The Art of Submicron Measurements

There are inherent challenges in measuring parts to submicron tolerances. We have previously discussed the need for a climate-controlled environment and absolute cleanliness, but we have only scratched the surface (so to speak). Special attention must also be paid to the selection of the gage and readout as well as to mastering.

If you are checking parts for tolerances of 0.5 micron or checking gage blocks, rings and discs to less than 1.0 micron, you will need 0.1-micron, or even 0.01-micron, resolution (minimum grad value) on the gage readout. But beware of excessive magnification. Some gage manufacturers create the appearance of submicron accuracy by supplying an electronic amplifier, with units reading in parts of a micron on a garden-variety gage. The average shopfloor gage is mechanically repeatable to only 1 micron or so; what you really get is a highly magnified look at the gage’s repeatability error.

The resolution of the readout should accurately reflect the precision (repeatability) of the gage itself. This can be checked by repeatedly measuring a part under controlled conditions. If the reading varies by 1 micron or more between trials, the gage may be incapable of handling micron inspection duties.

When measuring high-accuracy inner diameters, gages typically contact the workpiece with as much as 120 grams of force. At submicron tolerances, this can produce measurable deflection of the jaws that might be unavoidable. Repeatability demands that it remain constant from one trial to the next. A frictionless mechanism, such as a reed spring arrangement, is essential to maintaining constant gaging force within 0.5 gram.

We normally rely on a master to ensure the accuracy of a gage. However, if we are using the gage to measure a master, we have to go one step further and refer to certified gage blocks to master the gage. This is relatively straightforward for outside measurements but more complex for inside measurements. This is especially true when using inner-diameter/outer-diameter comparators, but not so on precision universal-length machines.

On comparative gages, it is necessary to set up a stack of gage blocks to set the reference size. With this method, a single gage block or a stack of blocks is used to set a pair of caliper blocks at a precise distance. The blocks are held together with clamping rods, with the caliper blocks extending over both sides of the gage blocks. The comparative gage is mastered to the distance between the caliper blocks, checking at both ends for parallelism error.

Today, however, universal measuring machines are replacing the older comparative systems. The process of maintaining multiple sets of gage blocks, spending hours stacking and checking blocks—along with all the potential sources of errors—results in too much wasted time. The universal measuring machines offer the needed level of performance for measuring standards, but they do not require a comparative master setup with their long measuring range. Rather, one master ring is used to set a zero location and the system can conduct high-performance measuring on a wide variety of sizes in just one setup.

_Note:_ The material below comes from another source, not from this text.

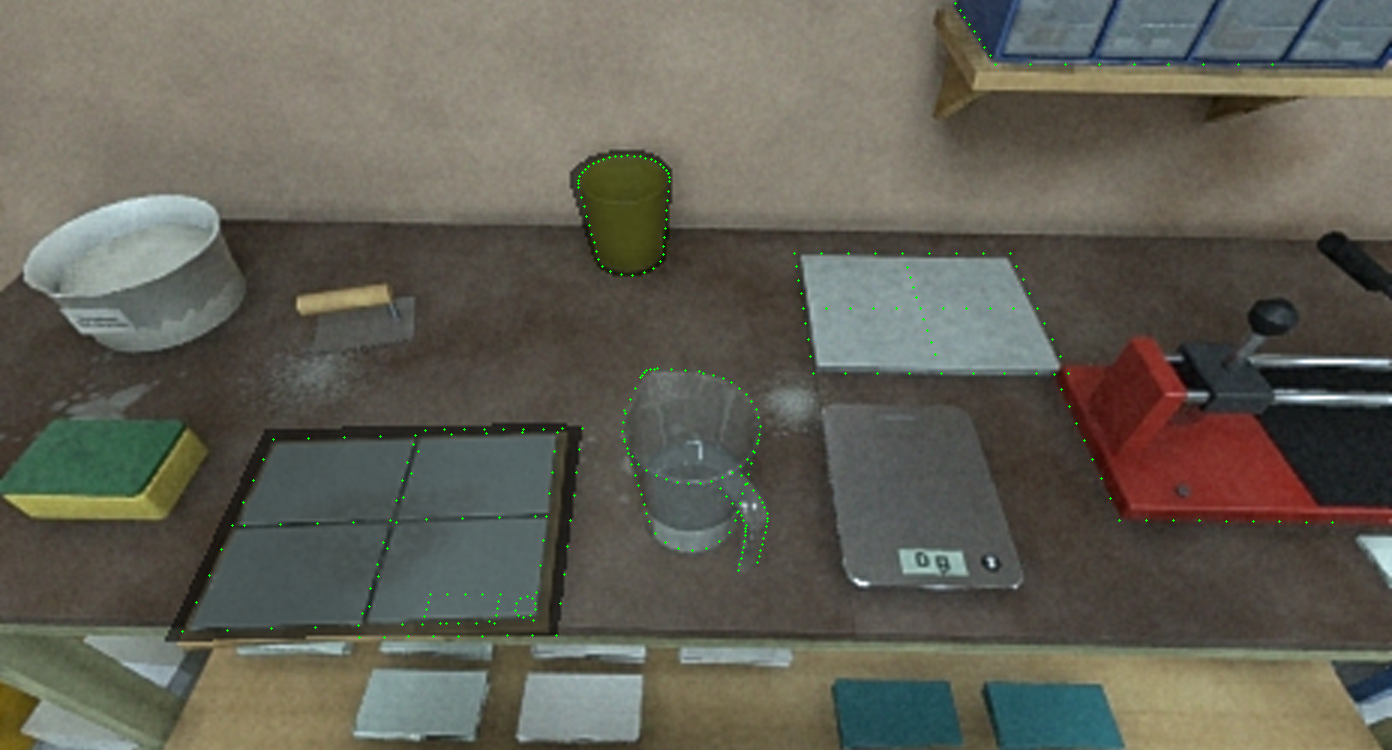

In this case, it is critical to have a set of certified master rings to set various zero locations within the range of the machine. The setting rings have to be of the best uncertainty to ensure the best possible reference point.

This brings us to the actual point of measuring master rings: It is necessary to account for geometry errors as well as surface finish, scratches, waviness and other submicron imperfections. Measure class XX masters (tolerance = 0.5 micron for sizes between 2.6 and 21 mm) at a depth of 2 mm in from both ends, and in the middle of the ring. This avoids the bellmouth conditions likely to exist near the ends, and detects most barrel-shape, hourglass and tapered conditions.

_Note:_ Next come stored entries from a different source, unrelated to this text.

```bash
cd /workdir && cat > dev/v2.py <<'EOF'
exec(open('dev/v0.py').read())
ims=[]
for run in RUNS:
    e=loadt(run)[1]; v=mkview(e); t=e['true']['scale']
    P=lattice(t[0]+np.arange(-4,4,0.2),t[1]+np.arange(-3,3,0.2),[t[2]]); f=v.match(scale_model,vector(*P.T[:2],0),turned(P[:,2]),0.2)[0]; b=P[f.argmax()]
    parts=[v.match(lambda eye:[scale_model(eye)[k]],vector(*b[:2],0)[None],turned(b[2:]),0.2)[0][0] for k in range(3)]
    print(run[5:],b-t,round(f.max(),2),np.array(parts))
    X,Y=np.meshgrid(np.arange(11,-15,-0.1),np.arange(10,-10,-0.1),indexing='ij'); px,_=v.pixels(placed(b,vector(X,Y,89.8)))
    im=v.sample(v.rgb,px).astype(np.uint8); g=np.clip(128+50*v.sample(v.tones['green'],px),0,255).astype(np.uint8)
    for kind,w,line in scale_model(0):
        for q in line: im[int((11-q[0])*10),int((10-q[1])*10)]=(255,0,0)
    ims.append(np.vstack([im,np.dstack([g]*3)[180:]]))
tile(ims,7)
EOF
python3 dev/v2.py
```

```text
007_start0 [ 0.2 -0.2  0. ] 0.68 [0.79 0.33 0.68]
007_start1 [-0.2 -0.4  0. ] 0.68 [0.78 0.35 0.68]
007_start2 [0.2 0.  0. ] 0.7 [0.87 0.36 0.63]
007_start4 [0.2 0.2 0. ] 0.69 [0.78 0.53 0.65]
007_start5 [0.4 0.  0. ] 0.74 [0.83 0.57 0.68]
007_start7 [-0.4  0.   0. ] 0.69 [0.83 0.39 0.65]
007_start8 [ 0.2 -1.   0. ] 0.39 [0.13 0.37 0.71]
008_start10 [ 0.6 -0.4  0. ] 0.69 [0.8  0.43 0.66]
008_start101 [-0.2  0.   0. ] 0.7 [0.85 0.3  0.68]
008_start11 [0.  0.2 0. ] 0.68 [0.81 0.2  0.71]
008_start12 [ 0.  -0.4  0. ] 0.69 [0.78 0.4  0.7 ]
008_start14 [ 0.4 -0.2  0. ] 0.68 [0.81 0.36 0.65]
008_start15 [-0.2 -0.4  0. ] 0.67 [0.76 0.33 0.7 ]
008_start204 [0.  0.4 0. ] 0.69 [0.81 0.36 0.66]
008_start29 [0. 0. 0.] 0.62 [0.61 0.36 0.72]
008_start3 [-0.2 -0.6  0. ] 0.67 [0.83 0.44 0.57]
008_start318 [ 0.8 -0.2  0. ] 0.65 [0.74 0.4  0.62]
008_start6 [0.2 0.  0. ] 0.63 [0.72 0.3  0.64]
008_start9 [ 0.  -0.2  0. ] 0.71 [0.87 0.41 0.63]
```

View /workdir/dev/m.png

For Class XXX masters (tolerance = 0.25 micron for sizes between 2.6 and 21 mm) the drill is even more rigorous. Confine all measurements to a 6-mm-tall band in the center of the ring and take a total of six measurements: at the top, middle and bottom of the band, in both north/south and east/west orientations.

The point here is not to find and discard masters that show variation of 0.5 micron or more. When working at the submicron level, a certain degree of uncertainty is inevitable. The objective is to minimize the uncertainty that the master contributes to the overall measurement process. By using the fewest number of masters, one reduces potential sources of errors.